El pensamiento político de Maquiavelo, como el de muchos de los antiguos, es en un aspecto algo superficial. Se ocupó de grandes legisladores, tales como Licurgo y Solón, de los que se supone crearon una comunidad, toda de una pieza, sin fijarse mucho en lo hecho antes. El concepto de una comunidad como proceso orgánico que los estadistas sólo pueden modificar hasta cierto punto es, en lo esencial, moderno, y se ha visto grandemente reforzado por la teoría de la evolución. Este concepto no lo hemos de encontrar ya en Maquiavelo como en Platón.

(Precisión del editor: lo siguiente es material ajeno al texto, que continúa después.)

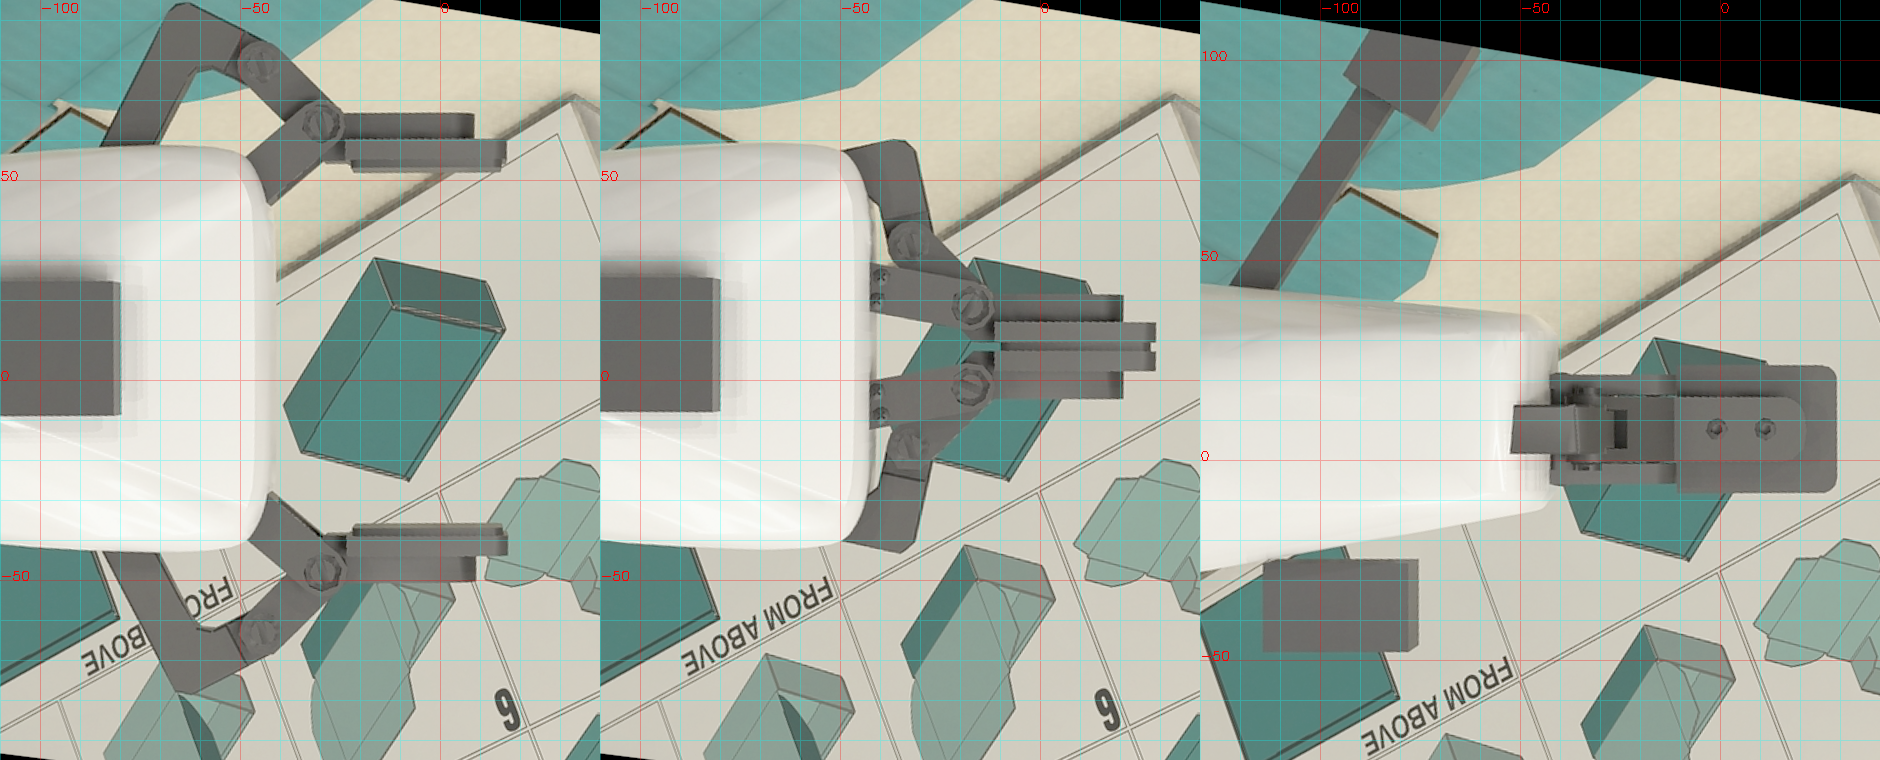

Podía sostenerse, no obstante, que el concepto evolucionista de la sociedad, aunque verdadero en el pasado, no sólo no es ya aplicable, sino que, en cuanto al presente y al futuro, debe ser sustituido por un concepto mucho más mecanicista. En Rusia y Alemania han sido creadas nuevas sociedades casi de la misma manera en que se ha supuesto que el mítico Licurgo creó la comunidad espartana. El legislador antiguo era un mito benévolo; el legislador moderno es una realidad aterradora. El mundo se ha asemejado mucho más al de Maquiavelo de lo que era antes, y el hombre moderno, que espera refutar su filosofía, tiene que pensar más profundamente de lo que parecía necesario en el siglo XIX.